Upaya mengandalkan pembeliam paket perjalanan oleh wisatawan Nusantara, menurut Pauline, juga sia-sia. Sebab, saat ini masyarakat takut bepergian.
Saat ini masyarakat takut bepergian.
Serentak
Peneliti senior Institute for Development of Economics and Finance (Indef), Enny Sri Hartati, mengatakan, perkembangan wabah virus Covid-19 yang cepat memerlukan antisipasi dan penanggulangan serentak. Oleh karena itu, protokol krisis korona tipe baru diperlukan sebagai panduan bagi masyarakat, instansi, dan perusahaan untuk serempak melawan pandemi ini.
Tanpa panduan, ujar Enny, reaksi yang muncul akan sangat beragam. Ada warga yang takut berlebihan, sama sekali tak peduli, atau malah sama sekali tidak tahu.
”Skenario aksi disusun untuk kondisi saat ini hingga kondisi terburuk. Upaya antisipasi untuk mencegah penyebaran dan penularan Covid-19 harus serentak dilakukan bersama agar efektif,” kata Enny.
Protokol krisis mencakup matriks yang memandu apa saja yang harus dilakukan dalam berbagai kondisi, termasuk dalam kondisi terburuk.
Rektor Universitas Indonesia Ari Kuncoro berpendapat, pengaturan jam kerja perusahaan sesuai bidang usaha merupakan langkah strategis dalam menghadapi pandemi Covid-19 di Indonesia. Pengaturan jam kerja dilakukan untuk mengurangi penumpukan orang pada waktu bersamaan.
Ari mencontohkan, pekerjaan yang berhubungan dengan layanan publik tetap berjalan. Sementara pekerja yang bidang pekerjannya terkait keuangan dan analisis dapat menyelesaikannya dari rumah.
”Dengan demikian, penumpukan pekerja di waktu dan tempat yang sama dapat dikurangi. Pengaturan jam kerja perusahaan diperlukan untuk menghindari kerumunan orang pada waktu bersamaan,” katanya.
Ari menambahkan, perkembangan teknologi dapat meminimalkan kegiatan tatap muka. Namun, hal ini perlu diatur perusahaan sesuai kondisi dan bidang kerjanya.

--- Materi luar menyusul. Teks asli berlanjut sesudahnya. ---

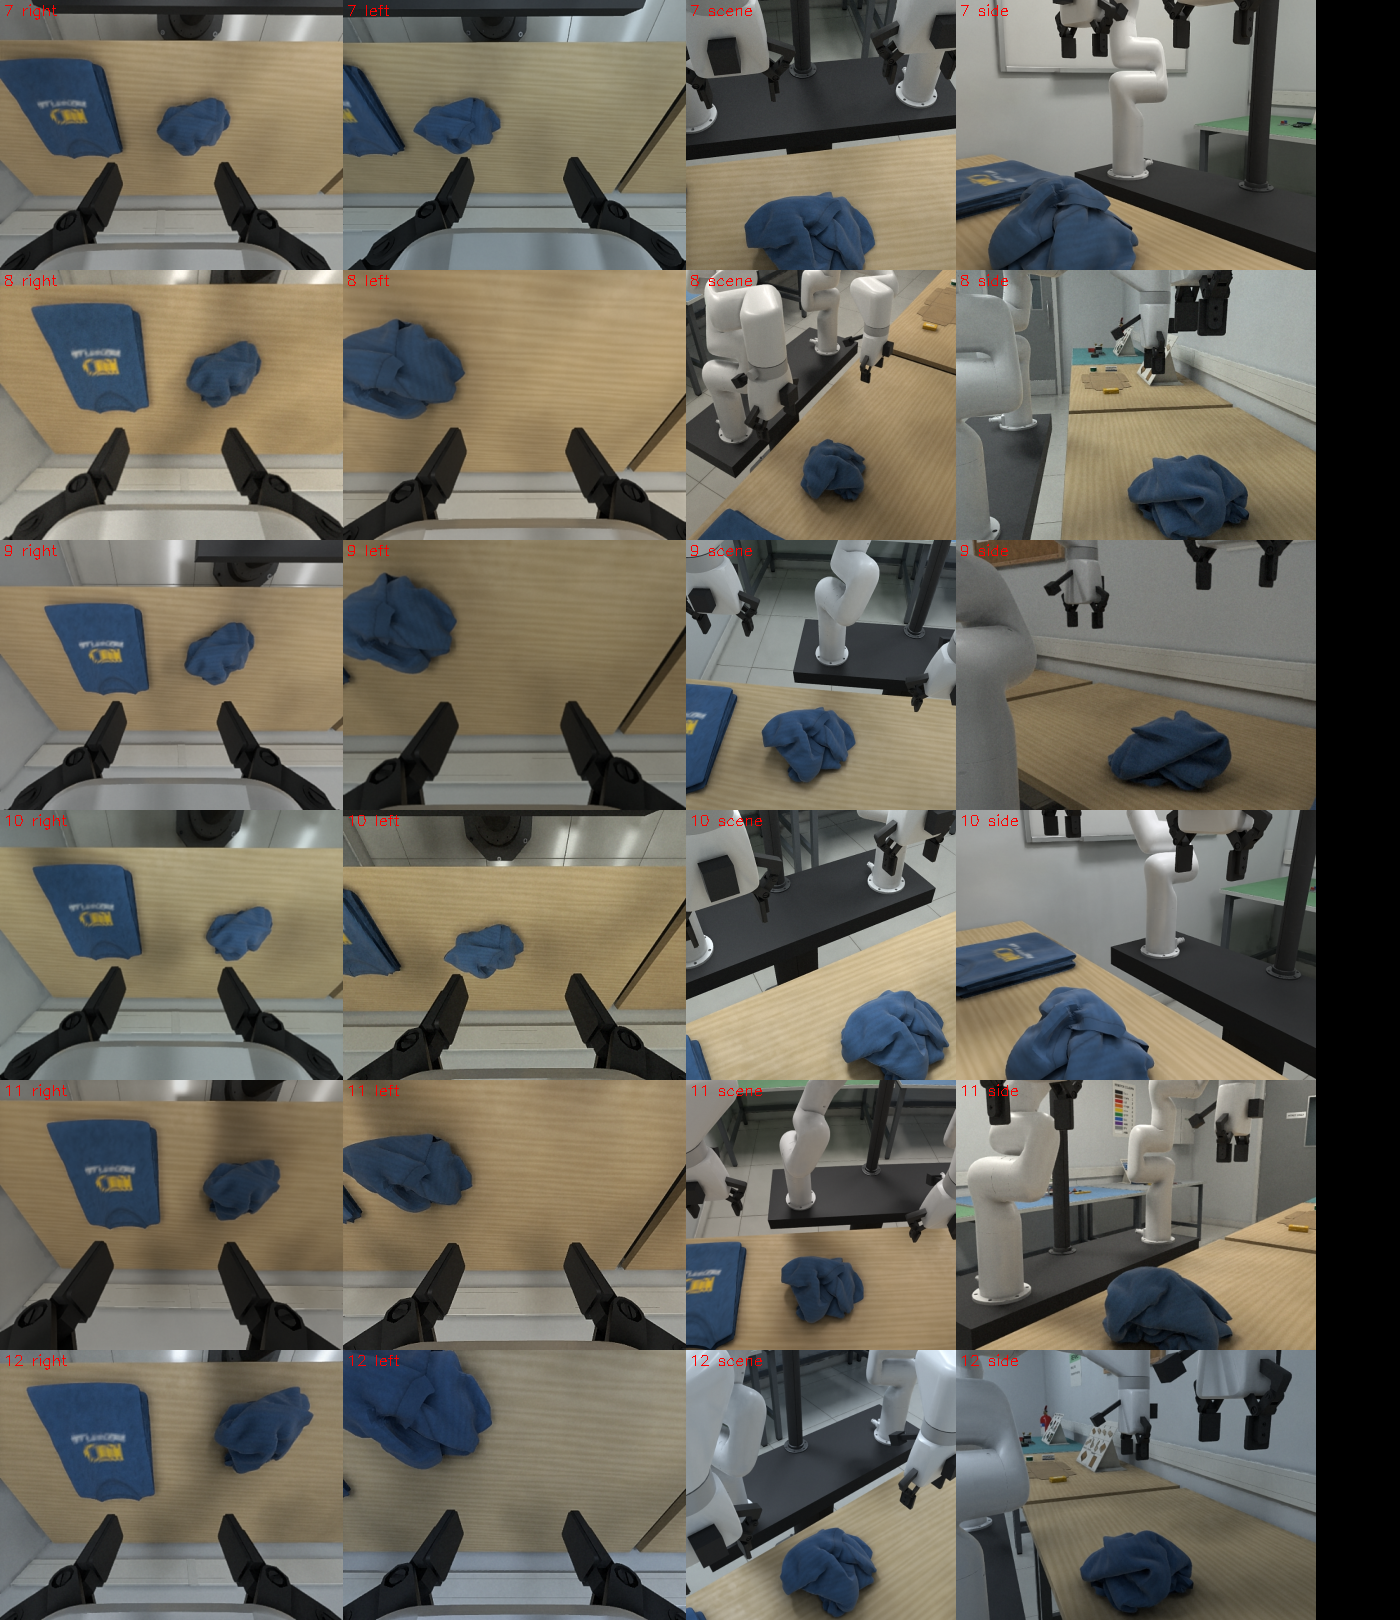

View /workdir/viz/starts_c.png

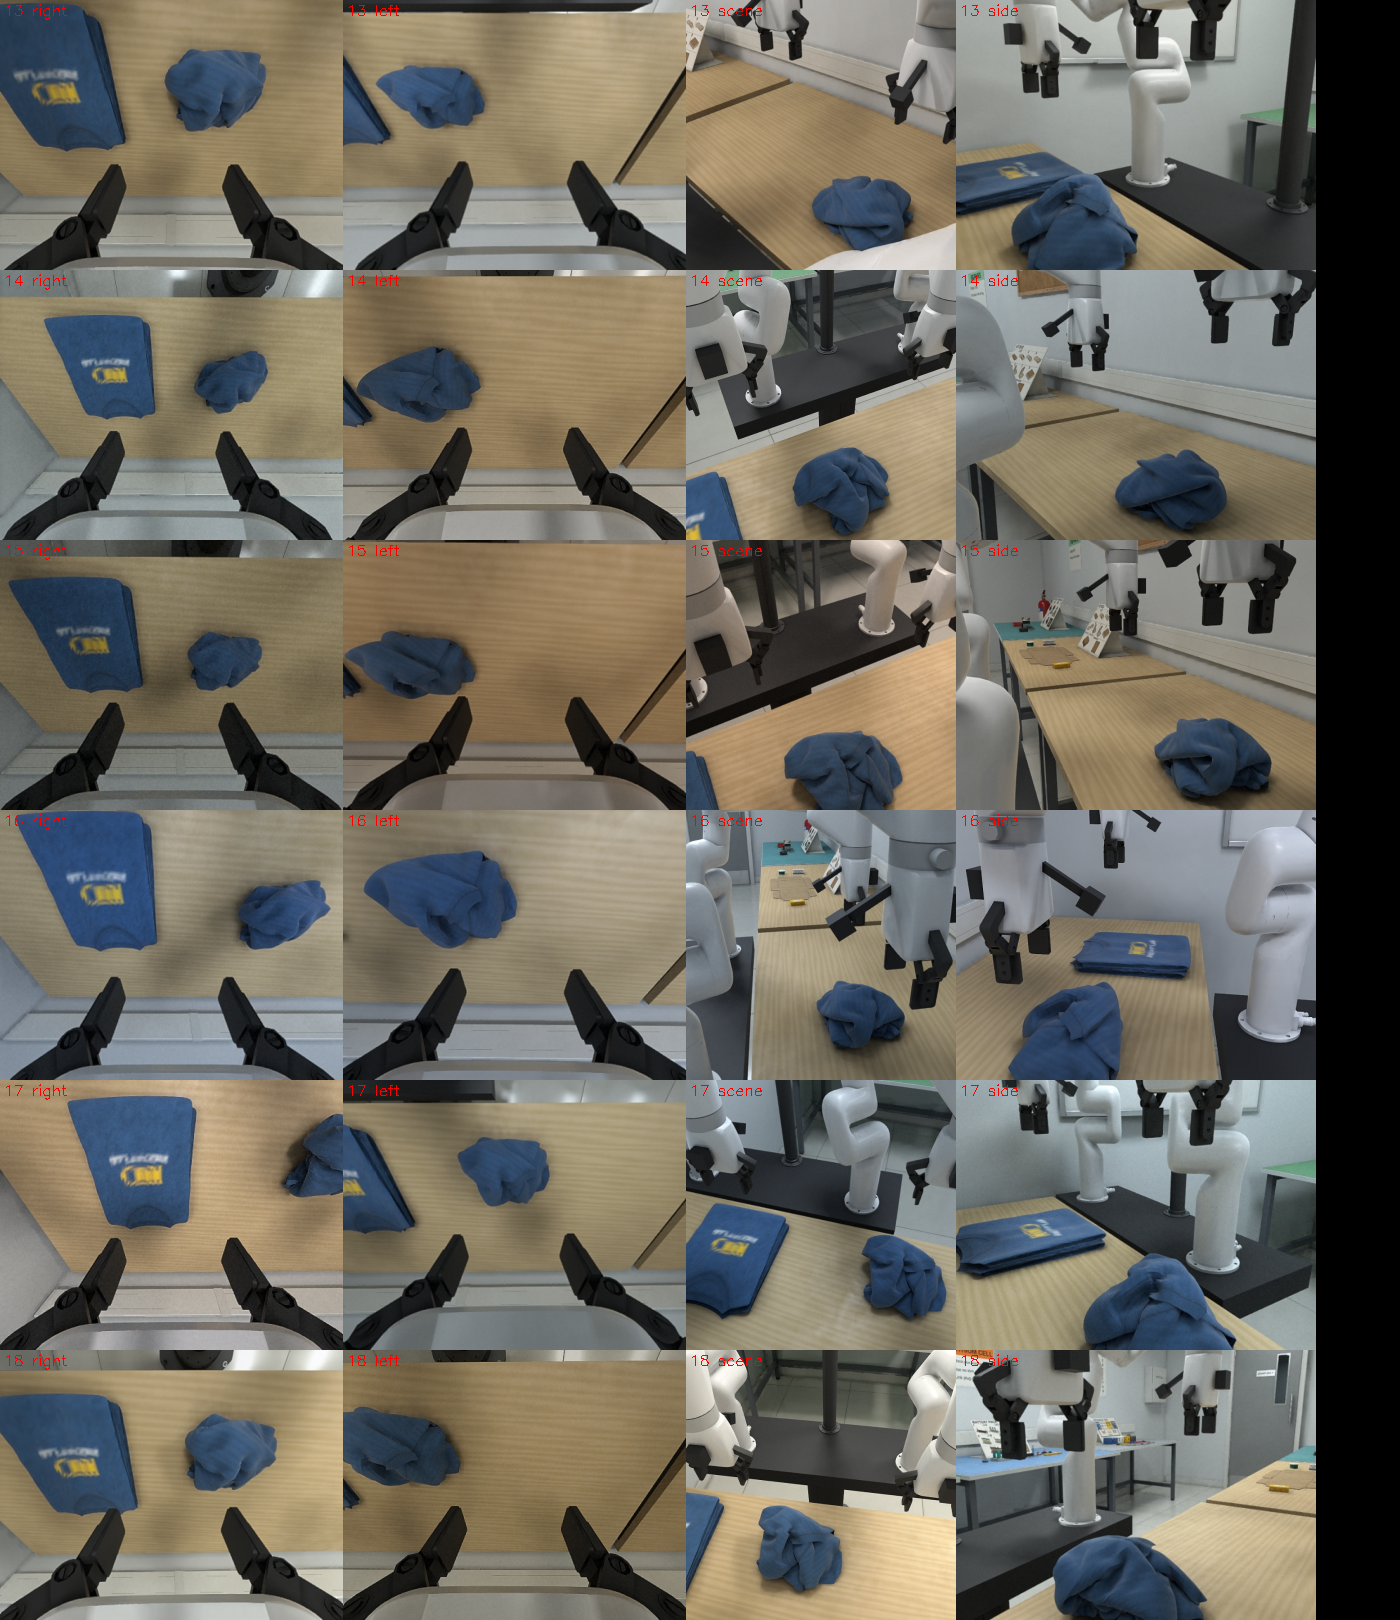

Kondisi ini sekaligus menjadi pembelajaran bagi dunia usaha untuk mengatur jam kerja yang polanya bisa dilanjutkan pada situasi normal untuk menekan penumpukan dan polusi. ”Di sisi lain, moda transportasi harus diperbanyak dan waktu layanan diperpanjang,” ujarnya.
Sementara Menteri Koordinator Kemaritiman dan Investasi Luhut Binsar Pandjaitan menegaskan, lockdown tidak akan terjadi.
”Penutupan total atau penghentian semua aktivitas sama sekali belum kita pikirkan. Setiap negara punya masalah sendiri-sendiri. Kita dalam posisi (mengatur) mana yang bisa dikendalikan, misalnya dengan menyelenggarakan telekonferensi, tidak perlu banyak bertemu di kantor,” katanya.
Dampak Covid-19 bermunculan di berbagai sektor, baik sektor formal maupun informal. Saatnya pemerintah menerbitkan kebijakan dengan tepat sehingga tak sia-sia. Namun, yang tak kalah penting adalah menangani kasus-kasus Covid-19 dengan tepat dan cepat sehingga dampaknya tak makin memburuk.